Asher Gad, Shaul Yosef
Department of Molecular Genetics, Weizmann Institute of Science, Rehovot, Israel.
Cell Cycle. 2005 Aug;4(8):1015-8. doi: 10.4161/cc.4.8.1900. Epub 2005 Aug 7.
Protein degradation is a key cellular process involved in almost every aspect of the living cell. The current prevailing concept is that proteins are stable unless marked by poly-ubiquitination for degradation by the proteasomes. Studies on the tumor suppressor p53 have indeed demonstrated that poly-ubiquitination of p53 by different E3 ubiquin ligases targets p53 for degradation by the 26S proteasomes. Recent findings suggest that p53 also undergoes ubiquitin-independent degradation by the 20S proteasomes and that this process is regulated by NAD(P)H quinone oxidoreductase 1 (NQO1) together with NADH. This "degradation by default" mechanism sheds new light on our understanding of p53 degradation and possibly on protein degradation in general and may establish a new principle in protein stability with wide physiological implications.

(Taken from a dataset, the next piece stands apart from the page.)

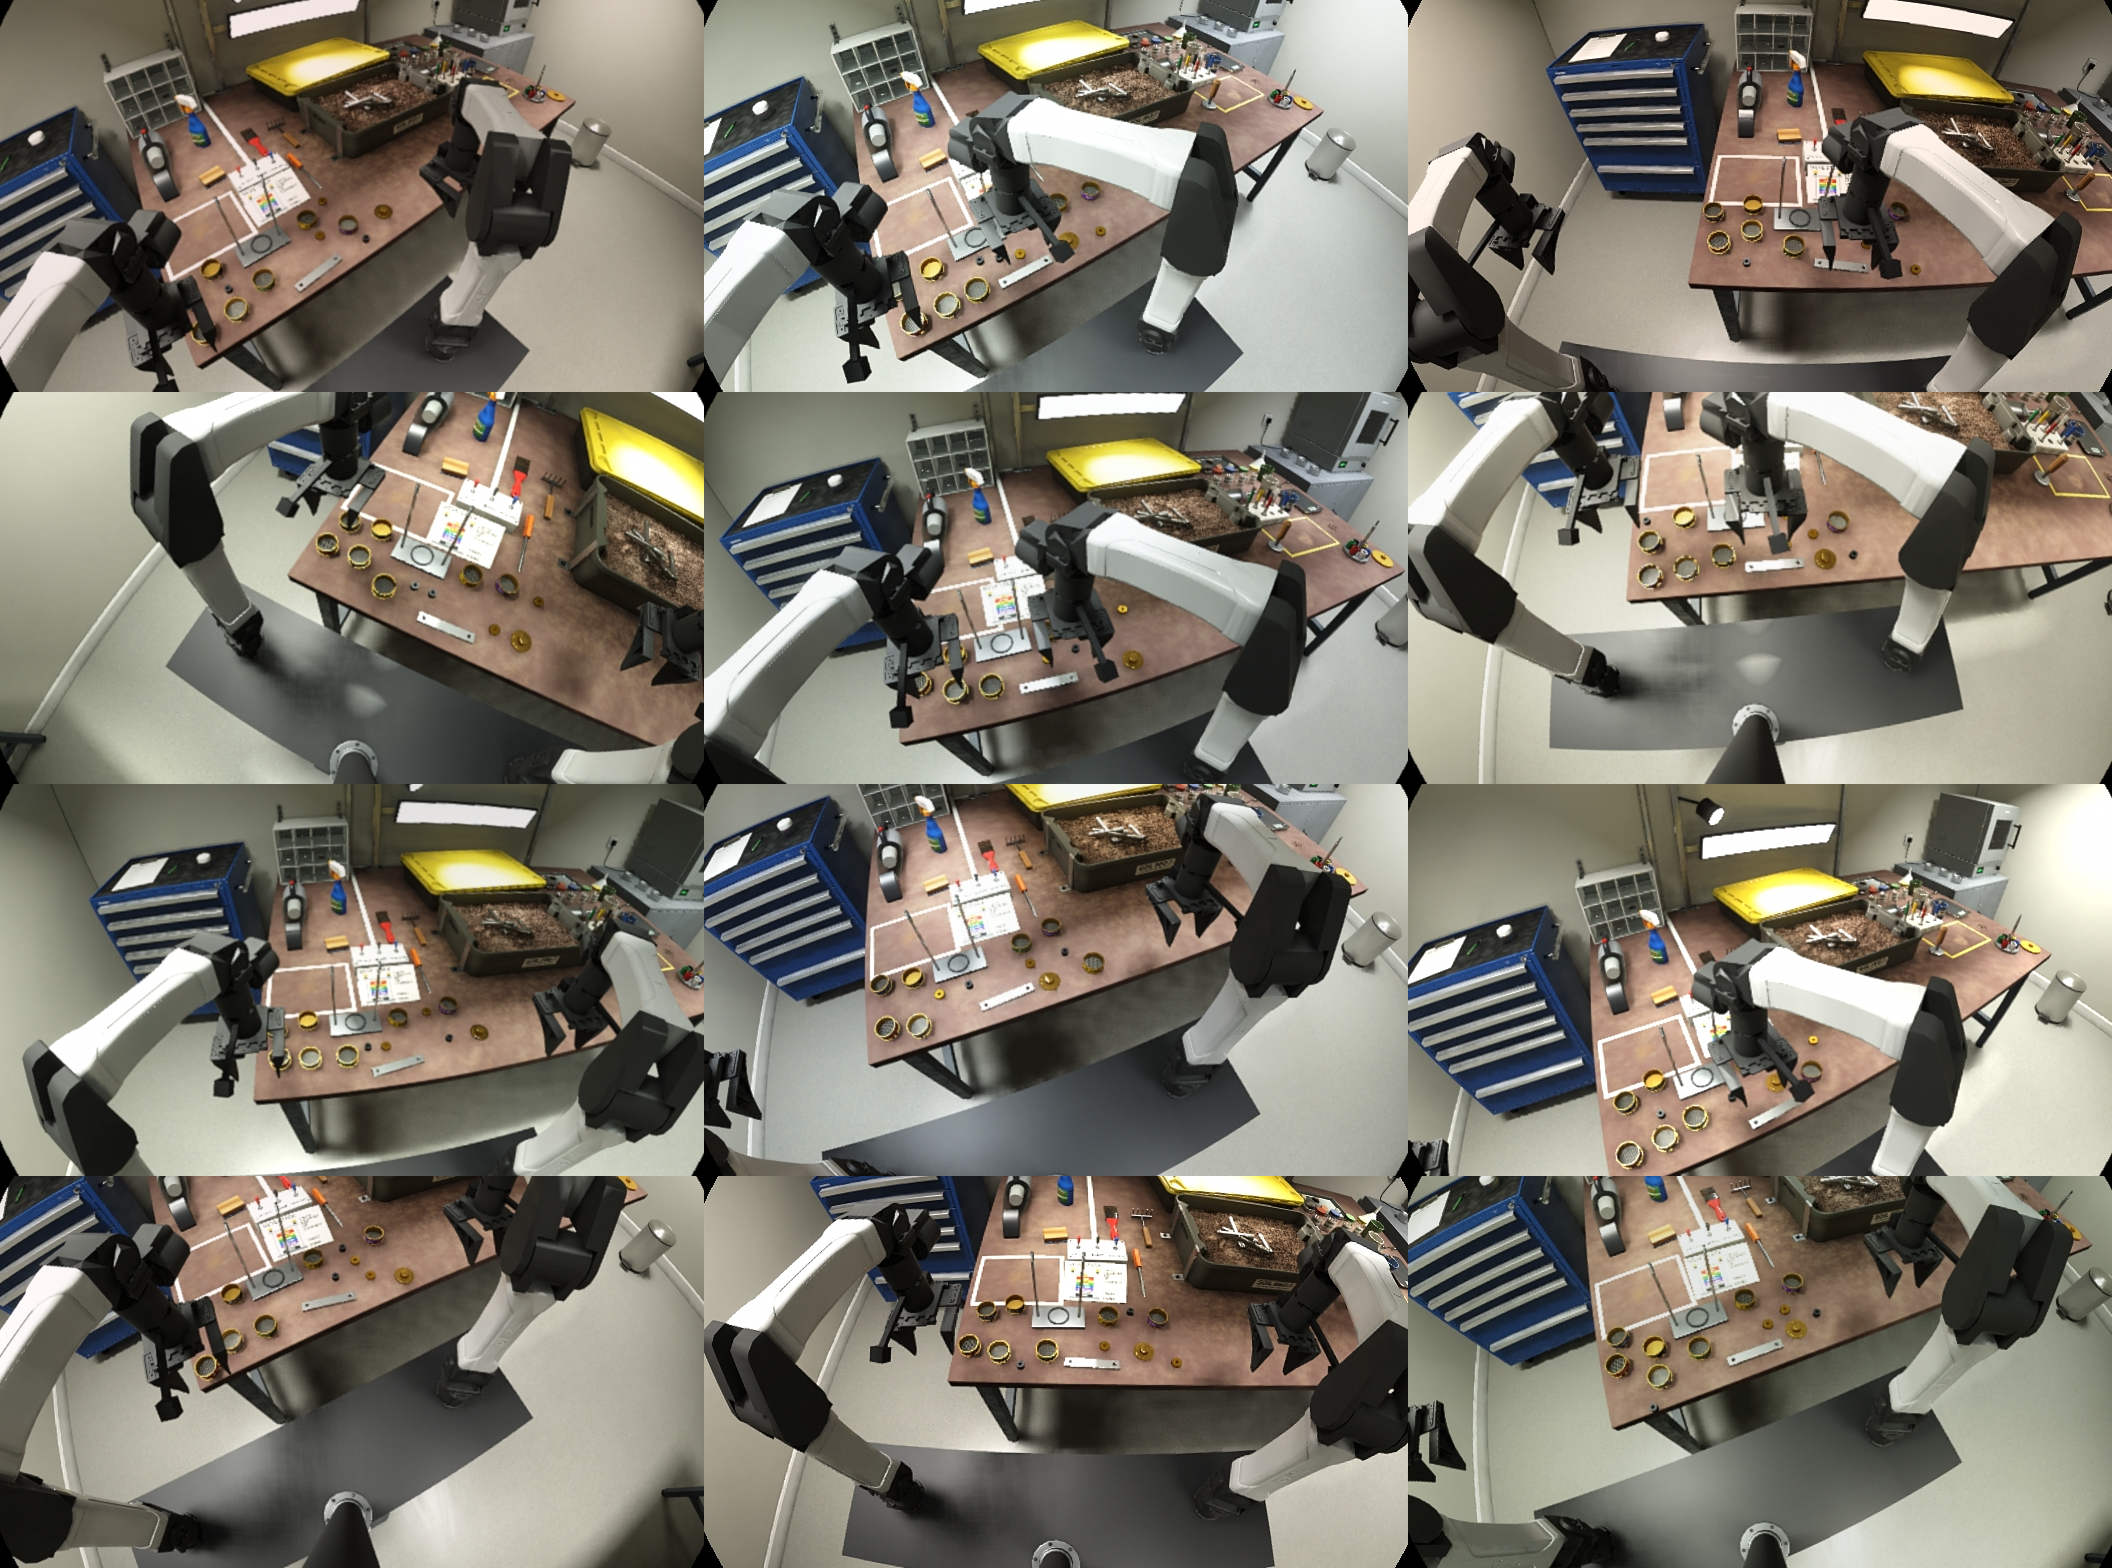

蛋白质降解是一个关键的细胞过程,几乎涉及活细胞的方方面面。当前流行的观点是,蛋白质是稳定的,除非被多聚泛素化标记以便被蛋白酶体降解。对肿瘤抑制因子p53的研究确实表明,不同的E3泛素连接酶对p53进行多聚泛素化会将p53靶向26S蛋白酶体进行降解。最近的研究结果表明,p53也会被20S蛋白酶体进行不依赖泛素的降解,并且这一过程由NAD(P)H醌氧化还原酶1(NQO1)与NADH共同调控。这种“默认降解”机制为我们理解p53降解乃至一般的蛋白质降解提供了新的思路,并且可能会确立一个具有广泛生理意义的蛋白质稳定性新原则。